‘Só senti queimar’: mulheres baleadas relatam terror em tiroteio na Ilha

Cabelereira atingida no quadril e jovem ferida enquanto trabalhava descrevem minutos de pânico, corrida para sobreviver e impacto emocional do ataque

“Eu só senti queimar”. É assim que a cabelereira Patrícia Godoys descreve o momento em que percebeu ter sido baleada durante um tiroteio que interrompeu seu trajeto na Ilha do Governador. Patrícia tinha acabado de atender uma amiga chamada Daiane e retornava para casa em um carro por aplicativo quando os tiros começaram.

Em seu depoimento ao g1, ela relembra a sequência de segundos que transformou uma corrida comum em desespero: “Quando eu olhei para baixo, estava sangrando. Fiquei desesperada, a Daiane também. Ela caiu, se machucou, tentando me tirar do carro. Nunca vivi isso”.

Dor, desespero e um milímetro da morte

A bala entrou pela parte da frente do quadril e saiu atrás. Mesmo com o ferimento, Patrícia conseguiu ser socorrida rapidamente e recebeu alta no mesmo dia. O susto, porém, ficou marcado. Nas redes, ela repetiu a frase que virou um mantra desde então: “Não era minha hora, graças a Deus. Deus me livrou”.

No hospital, ouviu do médico que sua sobrevivência foi por pouco. “Ele me perguntou se eu tinha religião. Eu disse que sim. E ele falou: ‘Amanhã você pode agradecer, porque você nasceu de novo. Se pegasse milímetros para o lado, você estava morta’”. A orientação dos profissionais de saúde incluiu repouso, acompanhamento e três dias de afastamento.
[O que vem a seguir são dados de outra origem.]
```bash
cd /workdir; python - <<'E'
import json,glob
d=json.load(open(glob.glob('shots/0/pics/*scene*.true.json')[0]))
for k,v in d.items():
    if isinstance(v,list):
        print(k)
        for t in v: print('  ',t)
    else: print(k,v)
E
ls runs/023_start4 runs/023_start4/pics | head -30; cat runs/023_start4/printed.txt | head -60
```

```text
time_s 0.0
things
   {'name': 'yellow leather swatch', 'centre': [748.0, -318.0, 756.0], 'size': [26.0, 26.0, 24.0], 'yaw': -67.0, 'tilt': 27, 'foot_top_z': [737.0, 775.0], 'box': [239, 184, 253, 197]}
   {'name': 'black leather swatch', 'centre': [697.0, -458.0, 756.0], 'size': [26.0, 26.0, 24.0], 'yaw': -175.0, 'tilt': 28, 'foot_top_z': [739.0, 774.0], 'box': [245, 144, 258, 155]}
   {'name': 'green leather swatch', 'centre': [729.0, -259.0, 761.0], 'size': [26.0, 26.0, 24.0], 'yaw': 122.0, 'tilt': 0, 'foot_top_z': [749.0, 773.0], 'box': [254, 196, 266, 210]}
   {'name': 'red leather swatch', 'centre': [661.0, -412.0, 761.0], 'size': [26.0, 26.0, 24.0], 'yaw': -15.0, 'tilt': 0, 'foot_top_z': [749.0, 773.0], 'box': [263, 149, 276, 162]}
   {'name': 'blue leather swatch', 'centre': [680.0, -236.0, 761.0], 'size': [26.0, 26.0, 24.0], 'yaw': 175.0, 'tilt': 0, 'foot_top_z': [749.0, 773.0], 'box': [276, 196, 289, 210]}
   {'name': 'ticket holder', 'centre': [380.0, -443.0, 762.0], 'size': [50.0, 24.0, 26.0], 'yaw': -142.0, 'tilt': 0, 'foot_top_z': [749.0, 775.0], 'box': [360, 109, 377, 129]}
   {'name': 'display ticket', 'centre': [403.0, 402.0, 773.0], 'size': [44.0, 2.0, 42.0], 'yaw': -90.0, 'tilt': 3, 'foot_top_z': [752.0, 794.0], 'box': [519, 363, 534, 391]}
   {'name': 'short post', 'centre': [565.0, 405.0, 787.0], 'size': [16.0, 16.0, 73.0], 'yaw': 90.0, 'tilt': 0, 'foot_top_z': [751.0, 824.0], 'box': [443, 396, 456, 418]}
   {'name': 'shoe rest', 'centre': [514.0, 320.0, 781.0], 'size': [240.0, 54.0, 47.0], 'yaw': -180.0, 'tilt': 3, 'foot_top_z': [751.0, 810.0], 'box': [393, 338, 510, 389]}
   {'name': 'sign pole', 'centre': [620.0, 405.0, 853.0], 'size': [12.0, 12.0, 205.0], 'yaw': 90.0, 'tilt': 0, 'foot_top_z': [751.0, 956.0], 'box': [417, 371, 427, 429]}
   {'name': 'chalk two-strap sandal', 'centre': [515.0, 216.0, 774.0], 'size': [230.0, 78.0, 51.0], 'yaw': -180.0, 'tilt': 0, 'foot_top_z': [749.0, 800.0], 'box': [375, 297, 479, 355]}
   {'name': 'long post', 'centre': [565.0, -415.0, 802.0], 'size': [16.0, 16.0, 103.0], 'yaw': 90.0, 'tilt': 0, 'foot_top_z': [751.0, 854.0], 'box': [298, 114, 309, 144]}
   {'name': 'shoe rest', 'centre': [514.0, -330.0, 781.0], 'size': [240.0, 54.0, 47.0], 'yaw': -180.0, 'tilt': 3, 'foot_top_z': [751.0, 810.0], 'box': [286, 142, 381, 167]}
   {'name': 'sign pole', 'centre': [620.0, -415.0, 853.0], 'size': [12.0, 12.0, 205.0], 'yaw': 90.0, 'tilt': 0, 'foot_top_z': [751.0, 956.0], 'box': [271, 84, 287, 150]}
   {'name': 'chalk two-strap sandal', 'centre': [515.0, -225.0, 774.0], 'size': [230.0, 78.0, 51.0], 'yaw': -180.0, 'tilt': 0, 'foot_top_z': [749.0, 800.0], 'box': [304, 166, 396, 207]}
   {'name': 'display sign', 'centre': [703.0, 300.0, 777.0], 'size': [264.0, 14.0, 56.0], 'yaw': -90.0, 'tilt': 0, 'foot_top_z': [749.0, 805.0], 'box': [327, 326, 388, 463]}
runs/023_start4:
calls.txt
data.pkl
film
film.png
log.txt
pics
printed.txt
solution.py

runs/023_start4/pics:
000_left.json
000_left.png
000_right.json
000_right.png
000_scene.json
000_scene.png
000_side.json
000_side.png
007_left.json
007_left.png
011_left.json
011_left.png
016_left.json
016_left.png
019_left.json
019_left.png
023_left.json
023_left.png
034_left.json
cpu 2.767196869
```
A rotina interrompida de Marina, de 23 anos

A segunda vítima, Marina dos Santos Oliveira, 23 anos, trabalhava em um food-truck próximo ao local quando foi atingida. Ela foi levada em estado grave para o Hospital Evandro Freire e passou por cirurgia. A unidade informou que o quadro é estável, mas ainda inspira cuidados.

Testemunhas que estavam na região afirmaram que Marina não teve sequer tempo de buscar abrigo. O barulho dos disparos tomou conta da rua e o trabalho se transformou em fuga — uma fuga interrompida por um tiro.

Trauma que permanece

Enquanto a investigação tenta esclarecer o que deu início ao tiroteio, as duas mulheres agora lidam com o impacto do que viveram. Patrícia tenta organizar emoções, dores e lembranças. “Meu Deus. Eu nasci de novo”, repete.